Читаем Белосток — Москва полностью

Я поехала с экскурсией в Польшу и, как уже писала, вернулась полная впечатлений. Потом Сергей повез меня на свою стройку в Узбекистан, и мы совершили там прекрасное путешествие по древним среднеазиатским городам, таким как Ташкент, Самарканд, Бухара, Хива. Я была ему очень благодарна, но при этом непрерывно мечтала о ребенке. И в середине октября 1963 года обнаружила, что снова беременна. Поскольку после той операции прошло относительно немного времени, кесарево сечение было на этот раз запланировано заранее. По совету мудрой врачихи из районной женской консультации я обратилась в тот же родильный дом, предупреждая, что снова жду ребенка и на этот раз опять-таки приду к ним. Врач из консультации сказала: «Они там чувствуют себя виноватыми и будут лезть из кожи вон, чтобы подобное не повторилось». И в самом деле, она оказалась права. В родильном доме меня взяли под наблюдение, систематически обследовали, срок операции назначили загодя, и 7 июля 1964 года появился на свет мой второй сын, Леонид, Леня, моложе своего старшего брата Саши без малого на двадцать лет.

Кесарево сечение прошло благополучно, я была несказанно счастлива, но так исстрадалась физически, что хочу об этом рассказать. Дело в том, что в то время, а ведь на дворе было не средневековье, а вторая половина XX века, эти операции производились в СССР без общего наркоза, а только с местной анестезией. Собственно говоря, я должна была об этом помнить, ведь это было для меня не впервой, но в тот раз, в 1962 году, после сорока с лишним часов непрерывных болей мой организм уже, очевидно, не реагировал на новую боль. В этот же раз я легла на операционный стол здоровая как огурчик. И несколько удивилась, увидев рядом с хирургом и его ассистентом терапевта с какой-то аппаратурой. Уже потом я поняла, что в его обязанности входило меня спасать, если бы я начала умирать от боли прямо на столе.

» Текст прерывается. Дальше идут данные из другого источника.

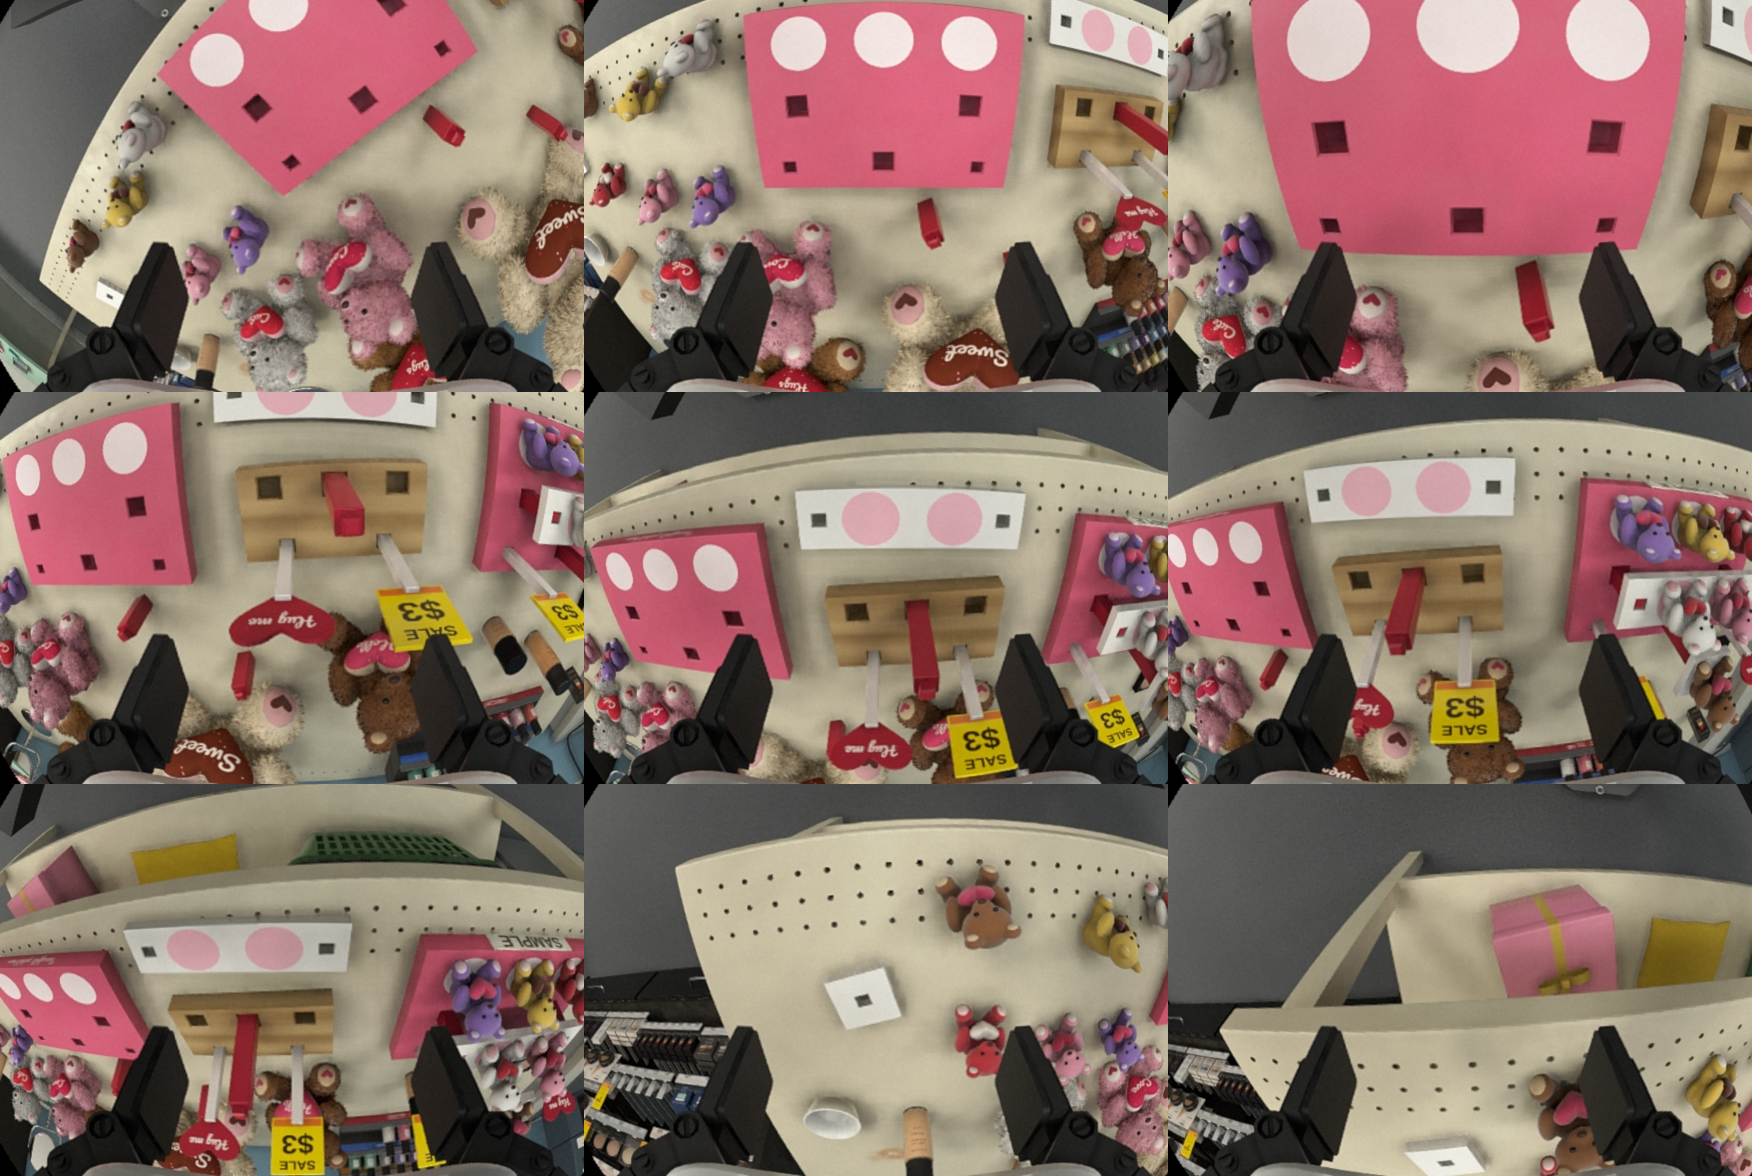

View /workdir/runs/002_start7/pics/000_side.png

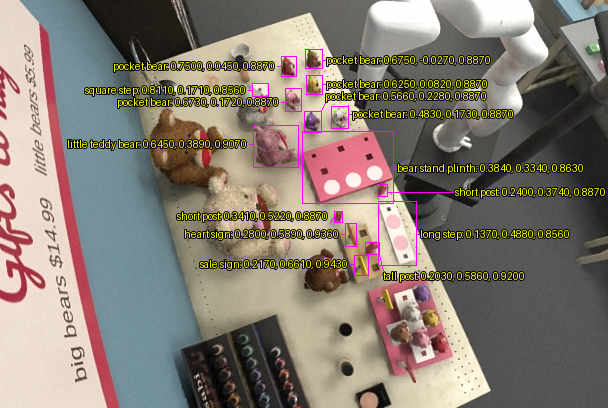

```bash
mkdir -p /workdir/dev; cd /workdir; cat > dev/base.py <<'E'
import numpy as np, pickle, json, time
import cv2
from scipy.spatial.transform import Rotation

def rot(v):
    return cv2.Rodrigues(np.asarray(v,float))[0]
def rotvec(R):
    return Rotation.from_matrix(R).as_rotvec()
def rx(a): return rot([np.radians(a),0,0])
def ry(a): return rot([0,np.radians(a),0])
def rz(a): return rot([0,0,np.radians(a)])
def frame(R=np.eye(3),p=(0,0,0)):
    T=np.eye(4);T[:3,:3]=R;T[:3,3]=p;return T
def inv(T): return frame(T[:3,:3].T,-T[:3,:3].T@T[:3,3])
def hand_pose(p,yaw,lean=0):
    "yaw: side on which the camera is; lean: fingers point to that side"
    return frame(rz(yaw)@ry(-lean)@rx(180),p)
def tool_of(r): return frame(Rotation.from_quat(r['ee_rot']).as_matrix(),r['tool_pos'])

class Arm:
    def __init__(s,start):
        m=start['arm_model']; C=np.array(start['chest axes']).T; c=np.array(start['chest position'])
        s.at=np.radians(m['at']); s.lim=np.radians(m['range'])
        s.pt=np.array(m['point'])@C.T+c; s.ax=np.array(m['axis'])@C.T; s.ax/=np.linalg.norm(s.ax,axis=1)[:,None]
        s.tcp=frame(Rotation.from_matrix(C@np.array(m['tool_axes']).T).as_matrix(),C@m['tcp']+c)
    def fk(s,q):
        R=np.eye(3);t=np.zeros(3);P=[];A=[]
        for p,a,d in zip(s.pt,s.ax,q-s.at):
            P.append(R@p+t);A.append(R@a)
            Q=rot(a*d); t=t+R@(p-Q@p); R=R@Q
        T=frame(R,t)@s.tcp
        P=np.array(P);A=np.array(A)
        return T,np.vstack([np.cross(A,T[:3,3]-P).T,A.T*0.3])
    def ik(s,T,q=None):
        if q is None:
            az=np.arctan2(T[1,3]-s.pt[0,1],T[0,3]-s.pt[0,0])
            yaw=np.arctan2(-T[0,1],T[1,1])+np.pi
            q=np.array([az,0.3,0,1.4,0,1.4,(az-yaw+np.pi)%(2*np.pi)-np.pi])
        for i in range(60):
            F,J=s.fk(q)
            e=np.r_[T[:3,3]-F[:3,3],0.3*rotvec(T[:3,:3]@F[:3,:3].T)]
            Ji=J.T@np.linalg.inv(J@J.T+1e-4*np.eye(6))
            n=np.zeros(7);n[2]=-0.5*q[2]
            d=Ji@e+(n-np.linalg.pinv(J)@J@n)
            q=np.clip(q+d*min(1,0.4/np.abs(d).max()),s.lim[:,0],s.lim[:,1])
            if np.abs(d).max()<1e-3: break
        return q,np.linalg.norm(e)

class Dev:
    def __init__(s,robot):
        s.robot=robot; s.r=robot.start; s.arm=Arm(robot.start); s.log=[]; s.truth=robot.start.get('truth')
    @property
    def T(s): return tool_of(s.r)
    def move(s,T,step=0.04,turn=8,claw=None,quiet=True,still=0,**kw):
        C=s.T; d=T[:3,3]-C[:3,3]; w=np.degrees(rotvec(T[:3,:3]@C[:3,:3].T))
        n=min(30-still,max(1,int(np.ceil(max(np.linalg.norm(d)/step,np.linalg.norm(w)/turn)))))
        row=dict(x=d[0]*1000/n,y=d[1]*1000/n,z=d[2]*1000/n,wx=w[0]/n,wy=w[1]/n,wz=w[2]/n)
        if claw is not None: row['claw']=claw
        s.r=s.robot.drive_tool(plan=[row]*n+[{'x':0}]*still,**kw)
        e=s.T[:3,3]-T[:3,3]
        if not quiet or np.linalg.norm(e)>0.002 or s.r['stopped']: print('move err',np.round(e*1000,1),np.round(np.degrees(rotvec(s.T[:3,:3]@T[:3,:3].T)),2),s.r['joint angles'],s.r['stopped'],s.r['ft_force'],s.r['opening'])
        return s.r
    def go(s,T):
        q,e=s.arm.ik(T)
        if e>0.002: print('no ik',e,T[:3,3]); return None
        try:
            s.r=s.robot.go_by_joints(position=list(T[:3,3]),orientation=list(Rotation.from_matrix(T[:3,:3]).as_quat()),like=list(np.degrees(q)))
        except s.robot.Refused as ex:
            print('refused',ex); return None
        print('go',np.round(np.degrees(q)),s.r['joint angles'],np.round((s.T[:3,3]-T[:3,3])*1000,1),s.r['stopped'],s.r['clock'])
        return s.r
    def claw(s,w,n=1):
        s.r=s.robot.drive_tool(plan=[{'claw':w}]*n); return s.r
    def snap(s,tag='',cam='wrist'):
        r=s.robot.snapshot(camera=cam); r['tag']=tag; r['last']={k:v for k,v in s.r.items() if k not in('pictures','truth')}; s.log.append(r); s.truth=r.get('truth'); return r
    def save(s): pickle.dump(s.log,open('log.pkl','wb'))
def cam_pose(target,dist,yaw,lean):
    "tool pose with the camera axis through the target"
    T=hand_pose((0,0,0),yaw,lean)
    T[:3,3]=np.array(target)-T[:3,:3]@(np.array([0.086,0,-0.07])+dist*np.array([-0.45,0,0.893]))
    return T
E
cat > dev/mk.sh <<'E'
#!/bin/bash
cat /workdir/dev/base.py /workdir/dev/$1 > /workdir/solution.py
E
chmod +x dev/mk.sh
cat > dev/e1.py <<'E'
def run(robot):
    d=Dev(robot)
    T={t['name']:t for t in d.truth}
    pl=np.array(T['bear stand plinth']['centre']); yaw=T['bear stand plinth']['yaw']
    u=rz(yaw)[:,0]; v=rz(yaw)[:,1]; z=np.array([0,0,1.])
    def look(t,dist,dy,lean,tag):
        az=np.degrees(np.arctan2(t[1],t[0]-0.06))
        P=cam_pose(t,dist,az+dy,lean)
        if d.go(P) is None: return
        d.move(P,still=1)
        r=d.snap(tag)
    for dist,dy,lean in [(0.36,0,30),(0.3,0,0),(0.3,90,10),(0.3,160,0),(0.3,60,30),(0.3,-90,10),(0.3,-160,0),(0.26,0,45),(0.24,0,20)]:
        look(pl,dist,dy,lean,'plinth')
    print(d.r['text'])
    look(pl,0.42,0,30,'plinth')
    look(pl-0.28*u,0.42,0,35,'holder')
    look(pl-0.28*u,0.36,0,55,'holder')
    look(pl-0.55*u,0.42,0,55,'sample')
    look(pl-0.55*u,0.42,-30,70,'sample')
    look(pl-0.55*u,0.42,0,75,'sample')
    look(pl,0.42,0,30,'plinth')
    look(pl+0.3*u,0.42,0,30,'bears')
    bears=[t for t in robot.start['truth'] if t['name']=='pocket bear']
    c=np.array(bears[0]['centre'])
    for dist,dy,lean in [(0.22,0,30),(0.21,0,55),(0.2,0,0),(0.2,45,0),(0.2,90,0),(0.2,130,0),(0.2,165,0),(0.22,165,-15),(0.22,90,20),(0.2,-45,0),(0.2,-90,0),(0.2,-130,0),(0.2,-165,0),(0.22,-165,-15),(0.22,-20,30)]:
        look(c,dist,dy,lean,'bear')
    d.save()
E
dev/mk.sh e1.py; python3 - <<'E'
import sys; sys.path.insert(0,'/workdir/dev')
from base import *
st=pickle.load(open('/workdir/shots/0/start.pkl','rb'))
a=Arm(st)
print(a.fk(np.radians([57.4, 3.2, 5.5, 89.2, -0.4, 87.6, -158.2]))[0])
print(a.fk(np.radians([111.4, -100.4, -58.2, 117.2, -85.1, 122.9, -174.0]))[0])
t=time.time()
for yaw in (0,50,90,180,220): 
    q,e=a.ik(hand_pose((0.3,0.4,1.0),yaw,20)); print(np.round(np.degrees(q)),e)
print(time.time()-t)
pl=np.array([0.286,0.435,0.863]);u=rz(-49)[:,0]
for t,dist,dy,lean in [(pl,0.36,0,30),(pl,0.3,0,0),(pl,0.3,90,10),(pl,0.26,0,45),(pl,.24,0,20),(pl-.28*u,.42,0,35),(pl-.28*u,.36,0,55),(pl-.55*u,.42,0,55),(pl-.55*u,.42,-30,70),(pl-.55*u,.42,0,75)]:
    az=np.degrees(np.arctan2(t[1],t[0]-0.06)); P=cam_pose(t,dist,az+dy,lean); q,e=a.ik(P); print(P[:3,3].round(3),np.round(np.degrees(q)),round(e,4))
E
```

Итак, вместо наркоза мне сделали десяток уколов новокаина в живот, выждали минут пятнадцать, и хирург принялся вскрывать брюшную полость. Пока он резал живот, было очень больно, но все же терпимо. А вот до матки новокаин не дошел вообще, резали по живому, я выла от боли, как зверь, несколько раз теряла сознание, тогда хирург прерывался, и мною занимался терапевт (он сам мне потом рассказывал). Когда достали ребенка, слава богу, живого и здорового, и начали меня зашивать, действие новокаина на живот уже тоже кончилось, и я прошла через все это, в сущности, без всякого обезболивания. На этом последнем этапе, уже зная, что у меня родился сын, и бесконечно счастливая, я пыталась воздержаться от крика, но не смогла и в конце концов потеряла сознание надолго. Очнулась уже не на операционном столе, а в палате, рядом сидел терапевт, не отходивший от меня ни на шаг.

Как раз за несколько недель до своей операции я прочитала в газете, что первая в мире женщина-космонавт Валентина Терешкова произвела на свет дочку. Об этой дочери Терешковой тогда много говорили в Москве. Рассказывали, что Хрущев чуть ли не насильно, несмотря на ее возражения, заставил ее выйти замуж за космонавта Николаева (этот брак действительно очень скоро распался), так как ему надо было знать, якобы в интересах науки, какой ребенок родится от пары, побывавшей в космосе. И было известно, что во избежание какого-либо риска для ребенка Терешковой сделали кесарево сечение. Придя в себя, я вспомнила все это и спросила терапевта, возможно ли, чтобы наша первая космонавтка пережила такие же муки, как я. Тот расхохотался и сказал: «Полноте! Для таких, как она, существуют совсем другие обезболивающие средства. Уже давно, впрочем, широко применяемые во всех цивилизованных странах». Да, во всех, кроме первой страны победившего социализма, где, согласно повторяемым без конца лозунгам, все делалось во имя человека и для его блага. Только значительно позднее, не помню точно, в каком году, но, во всяком случае, когда мой Леня уже ходил в школу, в одной из московских газет выступил со статьей главный гинеколог Советского Союза. Он писал, что в нашей стране гинекологические операции проводятся на допотопном уровне и с этим пора кончать, так как это позор и срам. Очевидно, это выступление подействовало на власти, и где-то в середине 1970-х в нашей хирургии закончилось такое резание живого тела. Ну а я с той поры стала почти совсем нечувствительна к боли. И в случаях, когда люди обычно охают и стонут, остаюсь совершенно спокойной. После пережитой тогда муки, которую я не могла потом забыть долгие годы, обычная боль кажется мне сущим пустяком.